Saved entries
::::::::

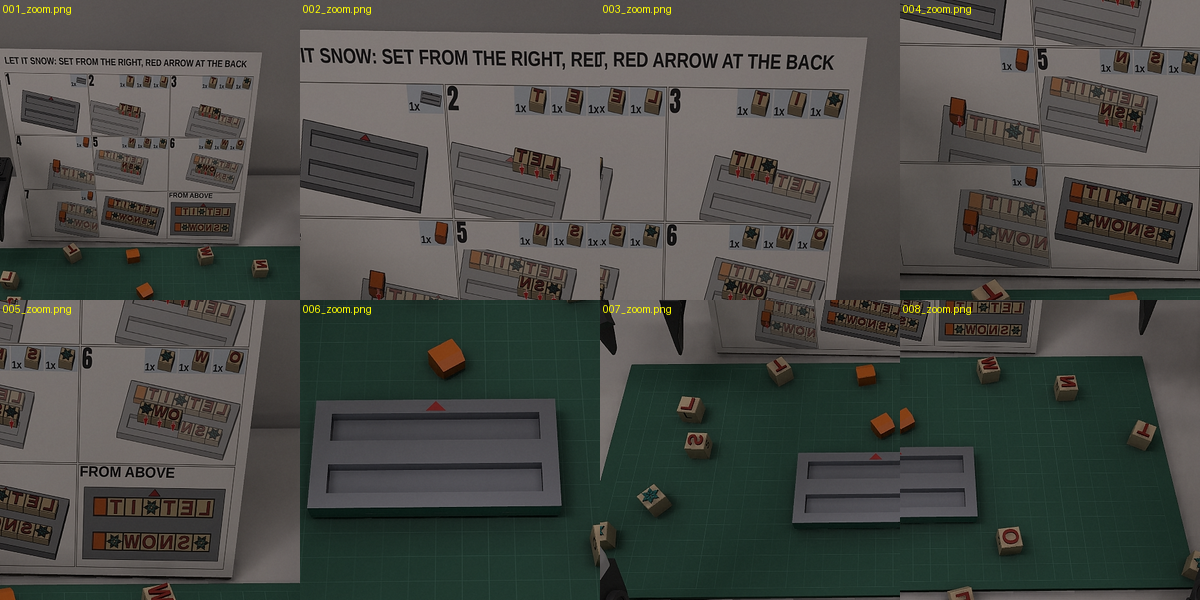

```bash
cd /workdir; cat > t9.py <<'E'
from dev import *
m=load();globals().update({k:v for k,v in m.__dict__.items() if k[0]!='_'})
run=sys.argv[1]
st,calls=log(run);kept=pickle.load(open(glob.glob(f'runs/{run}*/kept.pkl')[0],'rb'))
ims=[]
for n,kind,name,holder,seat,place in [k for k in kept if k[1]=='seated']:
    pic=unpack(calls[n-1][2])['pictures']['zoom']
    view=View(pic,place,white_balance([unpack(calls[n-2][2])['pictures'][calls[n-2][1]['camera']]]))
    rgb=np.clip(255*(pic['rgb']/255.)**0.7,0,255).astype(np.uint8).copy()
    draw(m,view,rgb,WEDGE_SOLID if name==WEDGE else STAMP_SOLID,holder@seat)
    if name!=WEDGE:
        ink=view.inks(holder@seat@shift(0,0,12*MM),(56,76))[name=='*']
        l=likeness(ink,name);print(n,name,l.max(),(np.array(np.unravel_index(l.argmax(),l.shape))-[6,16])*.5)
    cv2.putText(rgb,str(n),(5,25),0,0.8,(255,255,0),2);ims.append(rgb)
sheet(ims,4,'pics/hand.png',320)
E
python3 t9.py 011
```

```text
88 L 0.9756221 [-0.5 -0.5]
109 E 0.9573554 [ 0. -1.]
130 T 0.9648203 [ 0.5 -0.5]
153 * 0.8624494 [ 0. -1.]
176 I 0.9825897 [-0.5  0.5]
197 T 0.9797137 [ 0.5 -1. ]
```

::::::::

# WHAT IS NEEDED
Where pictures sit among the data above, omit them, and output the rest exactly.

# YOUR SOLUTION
```bash
cd /workdir; cat > t9.py <<'E'
from dev import *
m=load();globals().update({k:v for k,v in m.__dict__.items() if k[0]!='_'})
run=sys.argv[1]
st,calls=log(run);kept=pickle.load(open(glob.glob(f'runs/{run}*/kept.pkl')[0],'rb'))
ims=[]
for n,kind,name,holder,seat,place in [k for k in kept if k[1]=='seated']:
    pic=unpack(calls[n-1][2])['pictures']['zoom']
    view=View(pic,place,white_balance([unpack(calls[n-2][2])['pictures'][calls[n-2][1]['camera']]]))
    rgb=np.clip(255*(pic['rgb']/255.)**0.7,0,255).astype(np.uint8).copy()
    draw(m,view,rgb,WEDGE_SOLID if name==WEDGE else STAMP_SOLID,holder@seat)
    if name!=WEDGE:
        ink=view.inks(holder@seat@shift(0,0,12*MM),(56,76))[name=='*']
        l=likeness(ink,name);print(n,name,l.max(),(np.array(np.unravel_index(l.argmax(),l.shape))-[6,16])*.5)
    cv2.putText(rgb,str(n),(5,25),0,0.8,(255,255,0),2);ims.append(rgb)
sheet(ims,4,'pics/hand.png',320)
E
python3 t9.py 011
```

```text
88 L 0.9756221 [-0.5 -0.5]
109 E 0.9573554 [ 0. -1.]
130 T 0.9648203 [ 0.5 -0.5]
153 * 0.8624494 [ 0. -1.]
176 I 0.9825897 [-0.5  0.5]
197 T 0.9797137 [ 0.5 -1. ]
```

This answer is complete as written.